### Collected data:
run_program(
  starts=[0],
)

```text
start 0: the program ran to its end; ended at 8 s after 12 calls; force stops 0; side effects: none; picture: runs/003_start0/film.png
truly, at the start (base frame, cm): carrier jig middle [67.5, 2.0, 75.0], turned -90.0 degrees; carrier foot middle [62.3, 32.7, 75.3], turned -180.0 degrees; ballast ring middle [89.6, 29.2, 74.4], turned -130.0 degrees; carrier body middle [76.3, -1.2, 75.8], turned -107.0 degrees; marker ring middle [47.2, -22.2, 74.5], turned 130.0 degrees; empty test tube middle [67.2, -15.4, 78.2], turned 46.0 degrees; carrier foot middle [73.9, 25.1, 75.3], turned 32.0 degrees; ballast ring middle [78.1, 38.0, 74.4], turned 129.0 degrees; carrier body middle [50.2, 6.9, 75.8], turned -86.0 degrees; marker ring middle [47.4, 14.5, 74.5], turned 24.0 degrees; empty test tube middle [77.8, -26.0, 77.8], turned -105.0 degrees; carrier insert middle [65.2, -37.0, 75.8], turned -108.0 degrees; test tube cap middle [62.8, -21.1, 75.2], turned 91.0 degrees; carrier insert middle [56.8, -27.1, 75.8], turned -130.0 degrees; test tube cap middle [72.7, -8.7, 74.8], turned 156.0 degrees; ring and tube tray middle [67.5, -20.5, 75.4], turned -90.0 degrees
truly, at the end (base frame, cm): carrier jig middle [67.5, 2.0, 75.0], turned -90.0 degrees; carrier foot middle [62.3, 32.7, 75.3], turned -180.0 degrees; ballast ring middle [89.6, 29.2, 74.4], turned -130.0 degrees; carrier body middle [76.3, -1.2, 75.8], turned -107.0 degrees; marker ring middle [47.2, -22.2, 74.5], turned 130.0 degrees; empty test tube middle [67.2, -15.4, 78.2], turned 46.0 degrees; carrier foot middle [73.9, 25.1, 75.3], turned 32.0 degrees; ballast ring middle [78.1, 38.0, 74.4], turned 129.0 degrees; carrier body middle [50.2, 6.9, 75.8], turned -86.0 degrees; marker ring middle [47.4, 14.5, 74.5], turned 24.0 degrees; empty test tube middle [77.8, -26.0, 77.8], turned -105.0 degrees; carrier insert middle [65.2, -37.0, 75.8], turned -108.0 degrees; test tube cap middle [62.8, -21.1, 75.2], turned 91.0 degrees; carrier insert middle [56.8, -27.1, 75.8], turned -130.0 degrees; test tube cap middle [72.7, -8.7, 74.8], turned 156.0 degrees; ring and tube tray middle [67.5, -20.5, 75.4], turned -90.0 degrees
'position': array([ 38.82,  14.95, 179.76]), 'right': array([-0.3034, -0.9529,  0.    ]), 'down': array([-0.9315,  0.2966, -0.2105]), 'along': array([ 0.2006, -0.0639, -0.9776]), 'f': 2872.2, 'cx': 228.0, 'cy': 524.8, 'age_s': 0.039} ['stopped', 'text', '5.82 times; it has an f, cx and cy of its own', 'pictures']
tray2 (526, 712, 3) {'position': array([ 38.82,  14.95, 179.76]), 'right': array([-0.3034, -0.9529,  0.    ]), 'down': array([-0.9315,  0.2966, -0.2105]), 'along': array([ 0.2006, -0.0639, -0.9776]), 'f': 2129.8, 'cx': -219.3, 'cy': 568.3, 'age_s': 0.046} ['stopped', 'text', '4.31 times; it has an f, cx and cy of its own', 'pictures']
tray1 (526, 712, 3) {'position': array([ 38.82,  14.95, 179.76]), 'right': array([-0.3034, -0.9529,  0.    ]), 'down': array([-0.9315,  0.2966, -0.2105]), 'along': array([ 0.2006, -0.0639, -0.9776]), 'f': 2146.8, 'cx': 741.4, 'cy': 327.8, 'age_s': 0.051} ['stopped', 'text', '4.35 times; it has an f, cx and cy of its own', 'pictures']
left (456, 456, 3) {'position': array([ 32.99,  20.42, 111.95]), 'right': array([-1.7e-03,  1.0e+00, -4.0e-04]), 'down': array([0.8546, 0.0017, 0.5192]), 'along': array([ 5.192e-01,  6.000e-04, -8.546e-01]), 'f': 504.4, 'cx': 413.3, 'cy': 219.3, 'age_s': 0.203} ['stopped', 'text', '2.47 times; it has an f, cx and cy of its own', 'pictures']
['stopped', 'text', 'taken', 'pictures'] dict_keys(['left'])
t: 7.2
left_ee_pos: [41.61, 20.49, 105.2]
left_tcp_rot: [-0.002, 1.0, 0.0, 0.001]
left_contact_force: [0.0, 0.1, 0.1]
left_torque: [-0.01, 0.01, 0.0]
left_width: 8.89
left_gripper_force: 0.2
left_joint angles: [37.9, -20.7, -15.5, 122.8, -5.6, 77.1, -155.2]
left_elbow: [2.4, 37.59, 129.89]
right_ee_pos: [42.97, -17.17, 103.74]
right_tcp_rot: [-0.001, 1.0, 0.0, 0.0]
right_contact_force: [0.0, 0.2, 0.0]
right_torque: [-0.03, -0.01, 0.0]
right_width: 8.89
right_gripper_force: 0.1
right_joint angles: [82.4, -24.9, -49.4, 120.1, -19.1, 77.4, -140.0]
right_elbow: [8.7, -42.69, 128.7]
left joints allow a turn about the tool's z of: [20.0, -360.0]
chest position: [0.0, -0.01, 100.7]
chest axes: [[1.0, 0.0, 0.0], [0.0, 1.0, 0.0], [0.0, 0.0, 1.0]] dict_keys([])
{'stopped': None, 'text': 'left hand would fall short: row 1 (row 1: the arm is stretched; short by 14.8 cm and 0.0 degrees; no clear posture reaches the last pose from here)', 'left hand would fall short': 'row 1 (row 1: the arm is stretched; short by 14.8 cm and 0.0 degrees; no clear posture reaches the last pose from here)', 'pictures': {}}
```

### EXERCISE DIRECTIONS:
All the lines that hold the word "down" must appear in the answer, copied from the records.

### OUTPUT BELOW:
'position': array([ 38.82,  14.95, 179.76]), 'right': array([-0.3034, -0.9529,  0.    ]), 'down': array([-0.9315,  0.2966, -0.2105]), 'along': array([ 0.2006, -0.0639, -0.9776]), 'f': 2872.2, 'cx': 228.0, 'cy': 524.8, 'age_s': 0.039} ['stopped', 'text', '5.82 times; it has an f, cx and cy of its own', 'pictures']
tray2 (526, 712, 3) {'position': array([ 38.82,  14.95, 179.76]), 'right': array([-0.3034, -0.9529,  0.    ]), 'down': array([-0.9315,  0.2966, -0.2105]), 'along': array([ 0.2006, -0.0639, -0.9776]), 'f': 2129.8, 'cx': -219.3, 'cy': 568.3, 'age_s': 0.046} ['stopped', 'text', '4.31 times; it has an f, cx and cy of its own', 'pictures']
tray1 (526, 712, 3) {'position': array([ 38.82,  14.95, 179.76]), 'right': array([-0.3034, -0.9529,  0.    ]), 'down': array([-0.9315,  0.2966, -0.2105]), 'along': array([ 0.2006, -0.0639, -0.9776]), 'f': 2146.8, 'cx': 741.4, 'cy': 327.8, 'age_s': 0.051} ['stopped', 'text', '4.35 times; it has an f, cx and cy of its own', 'pictures']
left (456, 456, 3) {'position': array([ 32.99,  20.42, 111.95]), 'right': array([-1.7e-03,  1.0e+00, -4.0e-04]), 'down': array([0.8546, 0.0017, 0.5192]), 'along': array([ 5.192e-01,  6.000e-04, -8.546e-01]), 'f': 504.4, 'cx': 413.3, 'cy': 219.3, 'age_s': 0.203} ['stopped', 'text', '2.47 times; it has an f, cx and cy of its own', 'pictures']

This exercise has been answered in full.